Zahra is the also false name of a 16-year-old teenager who was studying English in one of these centers, closed three weeks ago, explains her aunt, exiled in Belgium, by phone. The girl can’t even attend a sewing course she used to take because the teacher is so afraid of radicals that she has stopped teaching it. “Zahra is a very intelligent young woman who wanted to be a doctor,” says her aunt. Now, she “is very depressed.” Like many of her contemporaries, she points to the UN rapporteur’s report, which warns of the increase in “suicidal thoughts” among young Afghan women.
Without education or job prospects, the fate of many of these teenagers is cast. International organizations warn of the direct relationship between school dropouts, forced marriages and early motherhood – a risk factor for maternal and infant mortality – and the perpetuation of poverty.

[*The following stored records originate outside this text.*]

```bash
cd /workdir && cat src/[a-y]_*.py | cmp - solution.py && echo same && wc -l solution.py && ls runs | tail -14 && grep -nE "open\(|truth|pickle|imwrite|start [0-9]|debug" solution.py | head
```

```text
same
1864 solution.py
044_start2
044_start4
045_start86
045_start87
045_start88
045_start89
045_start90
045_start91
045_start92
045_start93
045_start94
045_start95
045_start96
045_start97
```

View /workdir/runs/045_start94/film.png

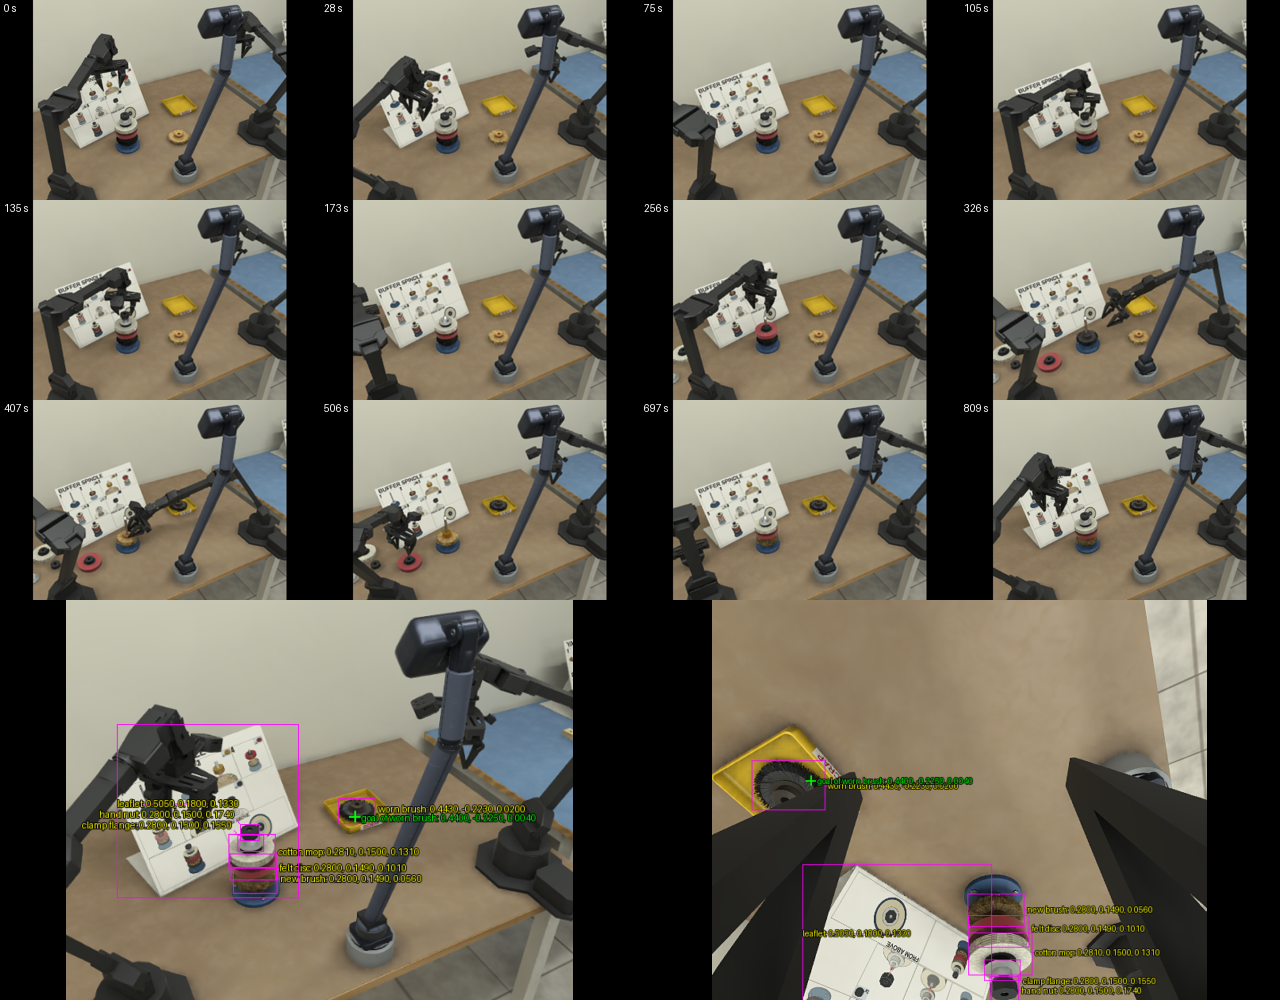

The children of many of these girls, upon whom the Taliban impose ignorance, will inherit their misery. The annual economic cost of the prohibition of Afghan women from working is about 934 million euros, 5% of the country’s GDP, calculates the United Nations Development Program (UNDP). Indifferent, the fundamentalists continue trying to make true that saying of the Pashtun ethnic group that recommends that a woman only leave her house to go to the grave.
From her hiding place in Kabul, Amal deplores that the violation of women’s rights not only has not provoked intervention from the international community, but has become a blackmail tool for the Taliban to achieve “their political objectives.” The first, to be recognized as legitimate rulers of Afghanistan. Some voices, such as that of the Chinese Government, already defend that we must talk to them.